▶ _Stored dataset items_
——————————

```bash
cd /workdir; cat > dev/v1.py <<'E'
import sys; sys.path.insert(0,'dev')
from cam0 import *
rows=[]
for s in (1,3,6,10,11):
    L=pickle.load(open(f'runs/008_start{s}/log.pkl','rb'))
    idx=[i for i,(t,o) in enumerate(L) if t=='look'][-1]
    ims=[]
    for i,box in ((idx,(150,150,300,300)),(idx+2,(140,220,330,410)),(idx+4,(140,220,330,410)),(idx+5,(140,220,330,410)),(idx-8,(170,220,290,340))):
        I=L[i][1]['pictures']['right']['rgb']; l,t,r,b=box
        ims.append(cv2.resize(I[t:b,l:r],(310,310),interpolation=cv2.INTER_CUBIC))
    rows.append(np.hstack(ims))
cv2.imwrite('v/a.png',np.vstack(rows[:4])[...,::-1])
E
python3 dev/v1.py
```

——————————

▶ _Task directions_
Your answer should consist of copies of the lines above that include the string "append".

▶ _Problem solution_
        ims.append(cv2.resize(I[t:b,l:r],(310,310),interpolation=cv2.INTER_CUBIC))
    rows.append(np.hstack(ims))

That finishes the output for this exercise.